The doctor grinned. "I'll get you a wheelchair and your clothes, then you can be on your way and hide inside your house for awhile until you feel better."

"I can't hide from my problems, my problem is in the waiting room."

A shadow of a grin made its way to her lips. "That boy who walked you in?"

"More like carried me in. I can't tell him I broke my arse, it's embarrassing!"

She smiled. "Well, I think he would be more worried about your wellbeing to laugh at you. Act pitiful and I'm sure he won't do a thing."

"Act pitiful? How?"

"You know, cry, limp around, wince every five minutes, keep your eyes lowered. That's all I can tell you honey. One of my nurses will escort you out once we get your chair and then I'll send your meds to a local pharmacy for your boyfriend to pick up. Okay?" She didn't wait for my answer, turning on her heel and quickly exiting the room before I could even get my response out.

"He's not my boyfriend!" I shouted, but the door had already closed behind her. Why does everyone think he's my boyfriend? Sure I'm with him all the time and I just about live with him nowadays, but that doesn't mean I'm dating the guy.

A nurse entered the room pushing an empty wheelchair and motioned for me to get in it. It took me ten minutes to get in the damn thing and two seconds for the nurse to push me ninety miles an hour down the hallway and to the waiting room door. I gulped, put my head down, and slumped back in my chair. I hope that docs advice works.

The waiting room was empty, except for a mother and her kid sitting in the corner. He looked like he'd busted his face up pretty bad on the right side, but I wasn't sure from what. My eyes met Jordan's three chairs away from the boy and his mother, and they were blank.

Shit.

He walked over quickly, but his gaze remained on the nurse as she gave him instructions on what to do after we left the hospital, which I ignored as I stared worriedly at Jordan. After what seemed like years, he nodded and took hold of the wheelchair himself and began to push me.

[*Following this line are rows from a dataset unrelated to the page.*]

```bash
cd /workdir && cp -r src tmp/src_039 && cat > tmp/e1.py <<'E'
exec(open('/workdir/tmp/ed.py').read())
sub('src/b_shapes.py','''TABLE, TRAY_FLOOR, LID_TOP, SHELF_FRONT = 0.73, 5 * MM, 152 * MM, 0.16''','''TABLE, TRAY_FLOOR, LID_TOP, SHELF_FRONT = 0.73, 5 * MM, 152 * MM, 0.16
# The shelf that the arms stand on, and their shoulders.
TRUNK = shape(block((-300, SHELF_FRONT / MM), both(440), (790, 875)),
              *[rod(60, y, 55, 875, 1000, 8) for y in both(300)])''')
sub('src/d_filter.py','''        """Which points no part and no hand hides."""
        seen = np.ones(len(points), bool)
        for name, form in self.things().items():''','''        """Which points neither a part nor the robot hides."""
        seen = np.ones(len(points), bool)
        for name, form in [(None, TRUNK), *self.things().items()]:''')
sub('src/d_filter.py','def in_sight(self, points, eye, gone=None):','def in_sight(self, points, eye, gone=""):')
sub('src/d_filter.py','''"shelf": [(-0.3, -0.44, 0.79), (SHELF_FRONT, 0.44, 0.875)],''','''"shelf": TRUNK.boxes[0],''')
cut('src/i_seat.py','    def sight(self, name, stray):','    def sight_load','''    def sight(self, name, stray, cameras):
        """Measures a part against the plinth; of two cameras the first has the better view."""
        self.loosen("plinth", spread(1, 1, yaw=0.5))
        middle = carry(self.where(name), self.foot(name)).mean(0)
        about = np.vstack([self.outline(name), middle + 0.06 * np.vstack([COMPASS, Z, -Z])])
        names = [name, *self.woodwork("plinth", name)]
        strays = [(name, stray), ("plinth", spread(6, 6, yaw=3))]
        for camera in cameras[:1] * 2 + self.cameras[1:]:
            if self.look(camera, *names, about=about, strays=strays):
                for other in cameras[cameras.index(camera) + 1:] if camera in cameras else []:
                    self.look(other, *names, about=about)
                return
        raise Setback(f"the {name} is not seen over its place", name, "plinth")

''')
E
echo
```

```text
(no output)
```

Nothing was said as we exited the hospital and started our journey across the parking lot to his car. I felt horrible. No, not because my ass was broken and I was dehydrated as hell and my head ached from all the morphine, but because I embarrassed myself in front of Jordan and showed him just how pathetic I was without him in my life. I was willing to kill myself if he left me or rejected me, and now he knows that. I wanted to be anywhere but around him at the moment.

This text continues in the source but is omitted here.